Limited liability partnership is a combination of both partnerships and corporations. It has the feature of both these forms. As the name suggests partners have limited liability in the company which means that personal assets of the partners are not used for paying off the debts of the company.
There can be a requirement of change in name of LLP owing to reasons like mergers and amalgamation, a shift in business activity, etc. However, the procedure will remain the same in all cases.
The below-mentioned procedure must be followed to change the name of LLP:
Step 1: Before starting the process for changing the LLP name, one should verify the LLP agreement to ensure whether or not some process related to alteration of the name is present. Most of the LLP agreements will not have any restrictions on changing the name of an LLP.

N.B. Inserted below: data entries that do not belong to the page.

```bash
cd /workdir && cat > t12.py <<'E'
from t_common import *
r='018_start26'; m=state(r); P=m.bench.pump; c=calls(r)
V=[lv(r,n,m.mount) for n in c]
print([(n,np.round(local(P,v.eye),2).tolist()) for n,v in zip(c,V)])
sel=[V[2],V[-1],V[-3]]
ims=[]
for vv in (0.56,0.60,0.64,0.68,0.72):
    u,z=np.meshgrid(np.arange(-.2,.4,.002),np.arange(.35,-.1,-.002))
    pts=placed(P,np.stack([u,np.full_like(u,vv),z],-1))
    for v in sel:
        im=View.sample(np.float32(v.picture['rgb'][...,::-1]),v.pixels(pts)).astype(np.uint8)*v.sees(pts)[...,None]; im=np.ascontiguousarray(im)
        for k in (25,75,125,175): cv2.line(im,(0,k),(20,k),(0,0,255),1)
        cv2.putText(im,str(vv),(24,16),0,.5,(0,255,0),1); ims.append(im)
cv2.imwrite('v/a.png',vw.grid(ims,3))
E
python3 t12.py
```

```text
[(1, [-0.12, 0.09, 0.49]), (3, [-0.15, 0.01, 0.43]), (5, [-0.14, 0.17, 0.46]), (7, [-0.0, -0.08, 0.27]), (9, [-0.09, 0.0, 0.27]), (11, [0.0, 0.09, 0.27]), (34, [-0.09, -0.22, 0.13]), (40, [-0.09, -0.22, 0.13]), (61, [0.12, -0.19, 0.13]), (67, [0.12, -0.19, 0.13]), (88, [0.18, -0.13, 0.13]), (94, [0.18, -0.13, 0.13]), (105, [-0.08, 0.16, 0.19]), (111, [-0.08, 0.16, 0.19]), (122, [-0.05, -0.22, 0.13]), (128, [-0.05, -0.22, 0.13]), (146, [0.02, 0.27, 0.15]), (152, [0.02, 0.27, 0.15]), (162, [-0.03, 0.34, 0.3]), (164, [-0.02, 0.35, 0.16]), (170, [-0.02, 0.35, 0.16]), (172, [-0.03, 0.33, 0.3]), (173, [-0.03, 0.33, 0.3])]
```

Step 2: Before commencing the change name process, the consent of all partners must be obtained and the availability of the proposed name must be checked on MCA.
Step 3: After checking for availability, Form "LLP-1" (Application for reservation or change of name) is required to be filed for obtaining name approval from MCA. Once name approval has been approved by MCA, it is reserved for applicants for a period of 90 days. If LLP is not incorporated within the time period of 90 days, the name becomes available to other applicants. Consent from all the partners must be attached in attachment while filing Form 1.
Step 4: After name approval has been obtained, the applicant is required to file Form "LLP-5" (Notice for change of name) to intimate the registrar about the name change of LLP.
Step 5: Once ROC is satisfied that change is as per the name reserved earlier, it will issue a fresh Certificate of Incorporation.
Step 6: New name will be effective from the date mentioned in the certificate and should be mentioned in all further documents and communications.